One could argue he had done no more than thousands of men had done before him. He had, after all, spent most of his adult life cooped up on ship-board, estranged even from the body of his lawful wedded wife, so that the willing proximity of so enchanting, comely and passionate a woman as Arabella was irresistible. He could cite other encounters, with Dona Ana Maria Conchita Arguello de Salas and Hortense Santhonax, women whose beauty was fabled and yet with whom he had behaved with utter propriety, notwithstanding fate had thrown them together in unusual circumstances. He could invent no end of excuses for his momentary weakness and invent no end of specious proofs as to his probity. But he could think of no justification for his behaviour with Arabella.
He dared not look at his wife, lest she catch his eye and ask, in her acutely intuitive way, what troubled him. The events of that afternoon, the riot in the blood which had ended in their physical commingling, stood as a great sin in Drinkwater's mind.
Yet, God knew, he had committed greater sins. He was a murderer himself, perhaps more so than poor Metcalfe, for he had killed in cold blood, mechanically, under orders, at the behest of his Sovereign. And not once but many times.
He had shot out the brains of a Spanish seaman and hacked down a French officer long before his majority, yet had suffered no remorse, rather, he recollected, the contrary. Had the sanction of war relieved him of the trouble of a conscience over such matters? It was not logical to suppose that he suffered now merely because he loved his wife and he had threatened her with his mindless infidelity. Conscience should, if he understood it aright, prick him for every sin, not just the one that threatened his domestic security.
No, he had loved Arabella Shaw that afternoon, loved her as completely and consumingly as he had loved his wife and it was the diminution of the latter that wounded him most.
Arabella too had been driven by more than the demand of physical release, he was certain. She could have had the pick of those eager young officers, yet had chosen him, and as surely as he had recoiled after their wild fling, she had made no move to renew their passion, as if she too half-regretted it. She too harboured another love: that for her dead husband.
The moment he seized upon the thought, he doubted it.
'Could you still love me after my death?' he found himself blurting out, so introverted had his train of thought become.
Elizabeth looked up, hand poised above the circular frame, the candlelight playing upon the needle with its trail of scarlet thread.
'Why do you ask?'
He shrugged, colouring, wishing he had guarded his tongue and seized by a sudden conviction that Elizabeth knew all about his affair, that he had spoken in his sleep and had called Arabella's name in his dreams. 'A fancy I have,' he said lamely, 'a self-conceit...'
'I love you when you are not here,' she replied, 'it is as bad sometimes as being a widow.'
The phrases struck him as confirmation of his fears, yet it might be mere foolishness on his part.

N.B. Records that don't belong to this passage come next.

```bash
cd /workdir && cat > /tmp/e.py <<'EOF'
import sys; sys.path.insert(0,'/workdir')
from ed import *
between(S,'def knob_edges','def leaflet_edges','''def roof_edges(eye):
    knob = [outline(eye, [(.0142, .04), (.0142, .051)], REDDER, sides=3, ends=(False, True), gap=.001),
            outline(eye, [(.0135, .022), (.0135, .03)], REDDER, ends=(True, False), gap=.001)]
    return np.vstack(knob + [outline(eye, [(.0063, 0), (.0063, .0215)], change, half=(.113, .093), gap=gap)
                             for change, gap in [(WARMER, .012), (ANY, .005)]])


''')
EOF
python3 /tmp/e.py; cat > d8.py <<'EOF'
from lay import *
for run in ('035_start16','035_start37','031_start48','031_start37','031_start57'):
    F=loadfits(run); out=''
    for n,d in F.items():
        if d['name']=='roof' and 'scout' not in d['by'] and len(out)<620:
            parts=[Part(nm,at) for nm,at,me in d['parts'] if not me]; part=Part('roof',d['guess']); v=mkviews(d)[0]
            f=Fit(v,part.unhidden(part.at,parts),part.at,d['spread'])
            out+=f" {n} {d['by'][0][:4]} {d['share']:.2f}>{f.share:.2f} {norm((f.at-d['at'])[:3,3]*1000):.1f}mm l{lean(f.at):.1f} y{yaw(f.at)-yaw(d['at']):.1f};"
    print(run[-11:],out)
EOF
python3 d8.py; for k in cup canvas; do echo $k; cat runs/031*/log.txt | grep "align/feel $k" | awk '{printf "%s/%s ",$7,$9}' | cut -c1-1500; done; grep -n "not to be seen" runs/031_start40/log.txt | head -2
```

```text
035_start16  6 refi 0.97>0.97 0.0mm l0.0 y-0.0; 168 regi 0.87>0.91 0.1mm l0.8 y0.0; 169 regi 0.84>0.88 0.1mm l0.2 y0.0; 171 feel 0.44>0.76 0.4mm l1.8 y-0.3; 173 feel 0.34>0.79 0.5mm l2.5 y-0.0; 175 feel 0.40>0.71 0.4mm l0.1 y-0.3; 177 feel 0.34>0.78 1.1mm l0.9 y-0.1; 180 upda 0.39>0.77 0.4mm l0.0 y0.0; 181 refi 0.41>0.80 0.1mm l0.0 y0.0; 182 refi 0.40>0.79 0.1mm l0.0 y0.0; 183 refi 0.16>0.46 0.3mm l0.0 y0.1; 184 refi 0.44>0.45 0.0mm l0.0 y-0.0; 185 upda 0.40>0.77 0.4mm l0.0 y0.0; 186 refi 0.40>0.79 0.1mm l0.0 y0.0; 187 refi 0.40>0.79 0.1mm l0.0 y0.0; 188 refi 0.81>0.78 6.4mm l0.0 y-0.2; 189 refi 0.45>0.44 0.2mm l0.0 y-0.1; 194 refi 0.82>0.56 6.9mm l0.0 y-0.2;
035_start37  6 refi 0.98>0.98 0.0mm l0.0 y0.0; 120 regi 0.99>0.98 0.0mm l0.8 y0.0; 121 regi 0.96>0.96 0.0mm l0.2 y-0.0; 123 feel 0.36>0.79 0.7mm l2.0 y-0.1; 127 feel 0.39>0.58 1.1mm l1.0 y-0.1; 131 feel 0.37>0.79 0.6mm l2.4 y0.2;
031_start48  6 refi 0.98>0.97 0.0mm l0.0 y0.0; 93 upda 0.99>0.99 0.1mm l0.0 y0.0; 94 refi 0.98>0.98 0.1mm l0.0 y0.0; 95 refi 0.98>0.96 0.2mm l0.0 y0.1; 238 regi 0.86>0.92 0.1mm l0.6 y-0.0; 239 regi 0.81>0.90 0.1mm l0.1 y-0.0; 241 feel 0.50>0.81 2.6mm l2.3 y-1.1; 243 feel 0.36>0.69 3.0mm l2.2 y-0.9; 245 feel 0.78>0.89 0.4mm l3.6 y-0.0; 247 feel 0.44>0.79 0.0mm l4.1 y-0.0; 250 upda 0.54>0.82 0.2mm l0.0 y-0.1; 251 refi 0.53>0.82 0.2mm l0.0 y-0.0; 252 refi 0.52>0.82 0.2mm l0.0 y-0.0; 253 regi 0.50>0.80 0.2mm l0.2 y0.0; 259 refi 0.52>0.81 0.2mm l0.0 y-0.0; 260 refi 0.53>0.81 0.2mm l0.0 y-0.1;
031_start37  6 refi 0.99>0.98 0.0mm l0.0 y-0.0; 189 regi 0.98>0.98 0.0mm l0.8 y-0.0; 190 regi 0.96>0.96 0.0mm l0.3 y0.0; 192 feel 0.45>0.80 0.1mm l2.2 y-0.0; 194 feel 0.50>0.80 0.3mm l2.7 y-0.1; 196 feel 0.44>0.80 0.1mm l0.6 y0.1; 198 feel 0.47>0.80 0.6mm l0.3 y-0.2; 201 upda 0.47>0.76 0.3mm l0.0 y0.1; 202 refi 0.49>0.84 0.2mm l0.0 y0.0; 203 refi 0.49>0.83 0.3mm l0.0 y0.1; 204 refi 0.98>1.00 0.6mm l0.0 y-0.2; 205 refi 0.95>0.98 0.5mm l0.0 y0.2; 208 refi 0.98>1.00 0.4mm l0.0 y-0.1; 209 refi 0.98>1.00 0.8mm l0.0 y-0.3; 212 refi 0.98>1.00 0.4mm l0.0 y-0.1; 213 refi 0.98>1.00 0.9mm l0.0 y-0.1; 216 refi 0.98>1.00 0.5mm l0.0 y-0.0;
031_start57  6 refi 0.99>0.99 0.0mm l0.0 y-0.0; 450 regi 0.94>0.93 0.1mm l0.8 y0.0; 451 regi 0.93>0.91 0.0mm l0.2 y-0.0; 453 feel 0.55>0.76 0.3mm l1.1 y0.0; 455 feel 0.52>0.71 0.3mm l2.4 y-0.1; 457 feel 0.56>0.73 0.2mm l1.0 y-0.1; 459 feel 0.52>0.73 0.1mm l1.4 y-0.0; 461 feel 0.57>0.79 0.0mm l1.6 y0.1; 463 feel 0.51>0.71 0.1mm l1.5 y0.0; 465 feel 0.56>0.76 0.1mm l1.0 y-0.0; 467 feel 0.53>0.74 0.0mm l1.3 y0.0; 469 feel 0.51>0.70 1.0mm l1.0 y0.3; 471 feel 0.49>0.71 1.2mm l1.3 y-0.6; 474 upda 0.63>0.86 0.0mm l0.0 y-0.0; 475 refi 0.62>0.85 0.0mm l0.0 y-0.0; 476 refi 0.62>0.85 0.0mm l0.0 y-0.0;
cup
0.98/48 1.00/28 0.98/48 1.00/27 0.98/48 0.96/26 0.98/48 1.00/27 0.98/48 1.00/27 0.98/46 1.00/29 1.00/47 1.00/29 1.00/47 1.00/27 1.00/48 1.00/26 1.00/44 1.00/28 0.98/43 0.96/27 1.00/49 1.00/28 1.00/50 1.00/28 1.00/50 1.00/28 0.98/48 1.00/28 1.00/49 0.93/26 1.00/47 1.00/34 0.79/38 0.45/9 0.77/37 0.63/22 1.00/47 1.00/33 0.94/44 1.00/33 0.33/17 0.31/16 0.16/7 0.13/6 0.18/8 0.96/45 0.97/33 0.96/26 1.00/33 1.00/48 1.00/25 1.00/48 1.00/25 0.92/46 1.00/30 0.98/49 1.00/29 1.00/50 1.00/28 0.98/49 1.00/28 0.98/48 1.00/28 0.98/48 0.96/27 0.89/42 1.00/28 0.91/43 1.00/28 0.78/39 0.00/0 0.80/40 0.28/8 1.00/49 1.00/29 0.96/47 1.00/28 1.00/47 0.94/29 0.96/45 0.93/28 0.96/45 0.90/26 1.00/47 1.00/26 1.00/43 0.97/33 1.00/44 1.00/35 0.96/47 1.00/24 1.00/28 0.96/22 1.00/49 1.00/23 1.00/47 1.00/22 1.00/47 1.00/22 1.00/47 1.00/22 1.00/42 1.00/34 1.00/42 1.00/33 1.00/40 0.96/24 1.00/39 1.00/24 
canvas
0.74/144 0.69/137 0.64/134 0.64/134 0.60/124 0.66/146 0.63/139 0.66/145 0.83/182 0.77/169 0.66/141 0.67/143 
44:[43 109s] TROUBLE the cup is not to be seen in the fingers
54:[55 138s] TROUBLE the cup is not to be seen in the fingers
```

He felt her eyes upon him almost quizzically.
'You are exhausted with this war,' she said, watching her husband with concern, thinking him much older since he returned from America in a way she had not previously noticed.
'I am perverted by this war,' he wanted to say, but he nodded his weariness and thrust himself to his feet. He could not apportion blame elsewhere but within himself. 'I’ll take a turn outside before we go up, Bess,' he said instead, 'to see all's well.' He bent over her head and kissed her hair. The strands of grey caught the yellow light and looked almost golden.
'Don't be long,' she said, and the catch in her voice articulated her desire. He squeezed her shoulder. Yes, he would drown his senses in the all-encompassing warmth of her body, but first he must excoriate his soul.